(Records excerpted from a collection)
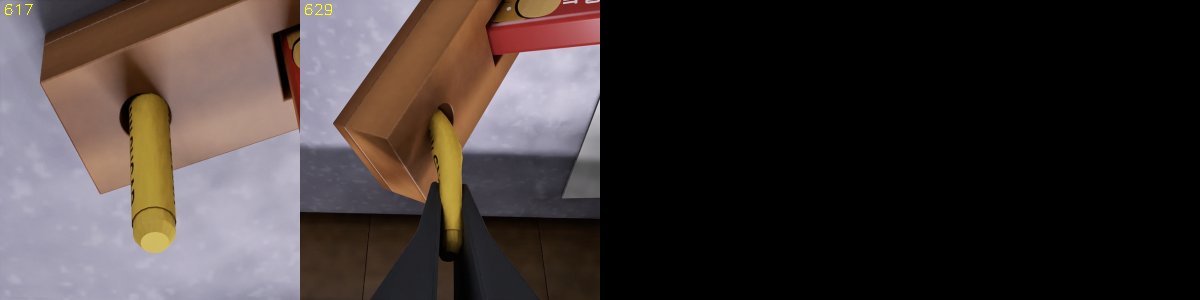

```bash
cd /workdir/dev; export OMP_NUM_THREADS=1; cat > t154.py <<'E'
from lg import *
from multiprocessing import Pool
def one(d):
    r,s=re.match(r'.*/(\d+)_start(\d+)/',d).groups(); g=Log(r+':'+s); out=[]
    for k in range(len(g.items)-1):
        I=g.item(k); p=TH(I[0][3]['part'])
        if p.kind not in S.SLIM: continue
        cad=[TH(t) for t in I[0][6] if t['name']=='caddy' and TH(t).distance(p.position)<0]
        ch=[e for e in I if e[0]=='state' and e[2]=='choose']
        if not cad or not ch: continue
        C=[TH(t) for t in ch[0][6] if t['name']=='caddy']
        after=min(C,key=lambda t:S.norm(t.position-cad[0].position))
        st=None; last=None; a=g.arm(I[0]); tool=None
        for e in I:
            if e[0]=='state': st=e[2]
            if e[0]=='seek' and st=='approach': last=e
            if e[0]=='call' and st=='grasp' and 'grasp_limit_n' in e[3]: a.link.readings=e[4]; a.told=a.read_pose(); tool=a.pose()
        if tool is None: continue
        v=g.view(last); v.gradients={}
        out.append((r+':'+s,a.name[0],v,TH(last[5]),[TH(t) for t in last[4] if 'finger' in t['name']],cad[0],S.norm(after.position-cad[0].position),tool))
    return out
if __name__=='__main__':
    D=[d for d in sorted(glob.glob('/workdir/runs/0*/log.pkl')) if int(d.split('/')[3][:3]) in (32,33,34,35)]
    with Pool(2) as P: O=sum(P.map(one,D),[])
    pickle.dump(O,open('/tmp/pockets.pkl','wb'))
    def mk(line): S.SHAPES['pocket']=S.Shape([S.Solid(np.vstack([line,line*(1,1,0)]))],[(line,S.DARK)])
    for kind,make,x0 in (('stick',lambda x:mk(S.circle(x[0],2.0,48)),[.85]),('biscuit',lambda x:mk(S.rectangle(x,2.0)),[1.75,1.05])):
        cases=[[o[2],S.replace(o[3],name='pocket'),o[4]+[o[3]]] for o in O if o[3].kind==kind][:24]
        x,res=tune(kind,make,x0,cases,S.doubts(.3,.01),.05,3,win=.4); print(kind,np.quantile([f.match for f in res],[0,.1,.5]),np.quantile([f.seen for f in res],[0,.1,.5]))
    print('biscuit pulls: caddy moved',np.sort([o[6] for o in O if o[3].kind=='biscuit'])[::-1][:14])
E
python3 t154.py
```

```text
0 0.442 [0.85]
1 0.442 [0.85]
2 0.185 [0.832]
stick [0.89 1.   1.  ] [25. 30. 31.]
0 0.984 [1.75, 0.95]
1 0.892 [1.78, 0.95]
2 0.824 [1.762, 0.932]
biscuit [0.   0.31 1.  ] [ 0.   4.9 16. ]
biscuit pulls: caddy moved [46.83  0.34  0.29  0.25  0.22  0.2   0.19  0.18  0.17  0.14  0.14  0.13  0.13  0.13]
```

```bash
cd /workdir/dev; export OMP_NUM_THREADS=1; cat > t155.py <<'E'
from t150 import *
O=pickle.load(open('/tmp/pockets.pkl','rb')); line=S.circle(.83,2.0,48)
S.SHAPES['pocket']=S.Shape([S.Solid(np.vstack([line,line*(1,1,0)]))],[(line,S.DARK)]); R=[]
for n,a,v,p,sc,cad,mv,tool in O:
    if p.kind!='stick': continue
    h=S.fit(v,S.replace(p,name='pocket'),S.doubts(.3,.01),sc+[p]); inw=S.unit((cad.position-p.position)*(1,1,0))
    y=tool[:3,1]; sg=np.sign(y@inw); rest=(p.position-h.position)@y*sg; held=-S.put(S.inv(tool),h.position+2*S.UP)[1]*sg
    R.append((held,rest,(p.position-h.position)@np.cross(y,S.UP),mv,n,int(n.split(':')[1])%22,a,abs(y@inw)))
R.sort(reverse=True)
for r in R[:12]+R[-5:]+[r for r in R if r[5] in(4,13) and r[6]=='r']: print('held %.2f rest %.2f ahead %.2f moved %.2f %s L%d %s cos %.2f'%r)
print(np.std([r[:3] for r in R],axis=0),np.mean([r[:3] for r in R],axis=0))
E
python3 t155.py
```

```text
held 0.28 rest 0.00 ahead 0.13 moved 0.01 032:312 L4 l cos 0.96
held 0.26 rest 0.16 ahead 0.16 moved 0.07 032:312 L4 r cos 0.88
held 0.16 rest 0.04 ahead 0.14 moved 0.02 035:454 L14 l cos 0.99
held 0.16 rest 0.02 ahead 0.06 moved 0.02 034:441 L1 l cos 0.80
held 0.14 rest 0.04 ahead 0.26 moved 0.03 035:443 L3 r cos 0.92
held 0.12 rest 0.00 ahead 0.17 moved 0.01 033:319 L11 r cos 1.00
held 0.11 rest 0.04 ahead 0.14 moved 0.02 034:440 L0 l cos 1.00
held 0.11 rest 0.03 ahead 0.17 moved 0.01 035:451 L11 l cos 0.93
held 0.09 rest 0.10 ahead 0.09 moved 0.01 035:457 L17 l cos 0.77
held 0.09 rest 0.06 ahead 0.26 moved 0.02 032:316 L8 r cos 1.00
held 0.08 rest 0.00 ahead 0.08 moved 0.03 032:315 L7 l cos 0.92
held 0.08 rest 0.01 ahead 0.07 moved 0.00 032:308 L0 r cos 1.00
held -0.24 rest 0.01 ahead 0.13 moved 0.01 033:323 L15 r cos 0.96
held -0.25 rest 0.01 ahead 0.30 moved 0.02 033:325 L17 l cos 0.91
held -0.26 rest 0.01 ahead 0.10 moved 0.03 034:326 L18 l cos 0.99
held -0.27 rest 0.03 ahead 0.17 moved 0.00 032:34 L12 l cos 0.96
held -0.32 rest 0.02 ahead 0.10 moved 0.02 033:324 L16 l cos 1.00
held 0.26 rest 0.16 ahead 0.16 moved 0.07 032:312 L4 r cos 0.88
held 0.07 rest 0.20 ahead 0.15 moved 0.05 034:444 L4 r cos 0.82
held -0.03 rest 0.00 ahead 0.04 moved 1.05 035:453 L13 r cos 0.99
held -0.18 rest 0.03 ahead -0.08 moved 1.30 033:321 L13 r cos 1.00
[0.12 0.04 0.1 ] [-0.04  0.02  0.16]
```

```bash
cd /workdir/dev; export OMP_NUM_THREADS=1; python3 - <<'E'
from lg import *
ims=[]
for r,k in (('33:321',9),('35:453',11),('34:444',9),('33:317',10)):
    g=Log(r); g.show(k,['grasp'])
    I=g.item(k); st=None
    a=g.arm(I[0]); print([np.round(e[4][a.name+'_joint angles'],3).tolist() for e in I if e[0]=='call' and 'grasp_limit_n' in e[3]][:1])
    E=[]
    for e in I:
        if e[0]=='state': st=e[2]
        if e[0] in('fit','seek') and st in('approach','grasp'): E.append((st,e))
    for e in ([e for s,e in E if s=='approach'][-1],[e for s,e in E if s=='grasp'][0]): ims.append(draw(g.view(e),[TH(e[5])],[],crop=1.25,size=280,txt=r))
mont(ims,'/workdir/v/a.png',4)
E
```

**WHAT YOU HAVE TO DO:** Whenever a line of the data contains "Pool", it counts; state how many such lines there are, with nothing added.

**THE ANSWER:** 2